Insurance lawyers can tell you that most intentional acts are not covered by an insurance policy. What if the act occurs in the context of a sports event? A 1998, Fort Worth Court of Appeals case talks about this. The style of the case is, Monk v. Phillips.
Factual background – Michael, Phillips, Gary Duffek (“Duffek”), and Gary Watson (“Watson”) were playing a recreational game of golf as a foursome when the incident occurred. Phillips’s first tee shot on the second hole traveled off to the right side of the fairway into the trees. Phillips then shot a mulligan, a second tee shot, which also traveled off to the right and landed near the first ball. Because only the second ball was visible from the cart path, Michael and Duffek attempted to retrieve the missing first ball.
Phillips decided to play the second ball and proceeded to its location in the rough to the right of the fairway. At this point, Michael and Duffek, riding in the golf cart, passed in front of Phillips and then to Phillips’s right. Phillips heard Duffek say “look out, he’s fixing to hit.” No one told Phillips to wait. Phillips then hit the ball off the toe of his golf club, shanking the ball to the right at an approximately ninety-degree angle from where he intended the ball to go. The ball struck Michael, leaving him blind in his right eye.
One appeals court has stated, “a participant in a competitive contact sport expressly consents to and assumes the risk of the dangerous activity by voluntarily participating in the sport. We hold that for a plaintiff to prevail in a cause of action for injuries sustained while participating in a competitive contact sport, the plaintiff must prove the defendant acted recklessly or intentionally as the Restatement of Torts defines those terms.” The reasoning by the court in the non-contact sport of golf was applied by another court to a polo match. The ruling is, that for a plaintiff to prevail in a cause of action against a fellow golfer, the defendant must have acted recklessly or intentionally.

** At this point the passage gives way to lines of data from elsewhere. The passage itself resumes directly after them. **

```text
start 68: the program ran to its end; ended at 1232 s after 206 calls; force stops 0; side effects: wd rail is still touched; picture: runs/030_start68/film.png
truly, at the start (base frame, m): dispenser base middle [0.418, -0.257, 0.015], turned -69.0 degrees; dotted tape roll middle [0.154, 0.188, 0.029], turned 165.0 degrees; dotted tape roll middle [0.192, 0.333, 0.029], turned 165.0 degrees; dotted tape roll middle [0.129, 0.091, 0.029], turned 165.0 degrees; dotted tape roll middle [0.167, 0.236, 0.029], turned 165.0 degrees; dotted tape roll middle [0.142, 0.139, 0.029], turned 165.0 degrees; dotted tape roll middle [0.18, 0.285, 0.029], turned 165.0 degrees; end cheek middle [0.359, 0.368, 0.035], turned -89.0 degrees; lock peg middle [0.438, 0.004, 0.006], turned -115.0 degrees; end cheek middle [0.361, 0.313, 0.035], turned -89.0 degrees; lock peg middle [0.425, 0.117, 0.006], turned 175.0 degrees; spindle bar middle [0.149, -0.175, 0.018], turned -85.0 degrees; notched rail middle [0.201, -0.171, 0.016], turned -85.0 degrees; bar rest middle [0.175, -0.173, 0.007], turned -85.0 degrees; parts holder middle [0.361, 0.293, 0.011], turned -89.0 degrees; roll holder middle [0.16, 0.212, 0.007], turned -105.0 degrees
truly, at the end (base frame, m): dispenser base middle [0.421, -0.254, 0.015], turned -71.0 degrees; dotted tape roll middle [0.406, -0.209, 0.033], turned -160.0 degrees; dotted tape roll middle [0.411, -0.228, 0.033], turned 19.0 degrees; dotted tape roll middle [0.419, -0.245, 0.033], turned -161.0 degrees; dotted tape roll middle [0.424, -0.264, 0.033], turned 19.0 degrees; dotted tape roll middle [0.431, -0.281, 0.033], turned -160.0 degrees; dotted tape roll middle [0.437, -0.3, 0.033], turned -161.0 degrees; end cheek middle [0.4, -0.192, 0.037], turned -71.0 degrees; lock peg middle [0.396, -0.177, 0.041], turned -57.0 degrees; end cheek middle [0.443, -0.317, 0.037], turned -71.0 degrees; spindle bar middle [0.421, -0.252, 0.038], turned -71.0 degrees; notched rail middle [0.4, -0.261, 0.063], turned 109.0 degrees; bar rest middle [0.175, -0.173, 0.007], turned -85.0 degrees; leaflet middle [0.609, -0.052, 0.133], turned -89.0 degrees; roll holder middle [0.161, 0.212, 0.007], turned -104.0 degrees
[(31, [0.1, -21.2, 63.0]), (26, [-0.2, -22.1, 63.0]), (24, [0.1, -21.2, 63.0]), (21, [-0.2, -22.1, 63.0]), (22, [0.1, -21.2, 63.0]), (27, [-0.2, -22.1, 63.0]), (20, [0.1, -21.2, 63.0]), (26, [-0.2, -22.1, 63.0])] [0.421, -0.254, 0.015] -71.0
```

The Restatement (Second) of Torts defines reckless disregard of safety as follows:
The actor’s conduct is in reckless disregard of the safety of another if he does an act or intentionally fails to do an act which it is his duty to the other to do, knowing or having reason to know of facts which would lead a reasonable man to realize, not only that his conduct creates an unreasonable risk of physical harm to another, but also that such risk is substantially greater than that which is necessary to make his conduct negligent.
Reckless conduct is often characterized as “wanton or wilful.” Furthermore, recklessness differs from that form of negligence consisting of “mere inadvertence, incompetence, or unskillfulness, … in that reckless misconduct requires a conscious choice of a course of action, either with knowledge of the serious danger to others involved in it or with knowledge of facts which would disclose this danger to any reasonable man.”
This court held that since there was no evidence of reckless or intentional conduct by Phillips, that a cause of action against him could not stand.
The relevance of this case to insurance law is this. Most people who hurt others and those who are hurt, want insurance to cover the claim. If the policy is like the majority of policies, there is no coverage for intentional conduct. Thus, the injured party is left with no recourse but to sue the party causing the harm and alleging intentional conduct, or otherwise be thrown out of court with no recourse. It is a decision that must be discussed before filing suit.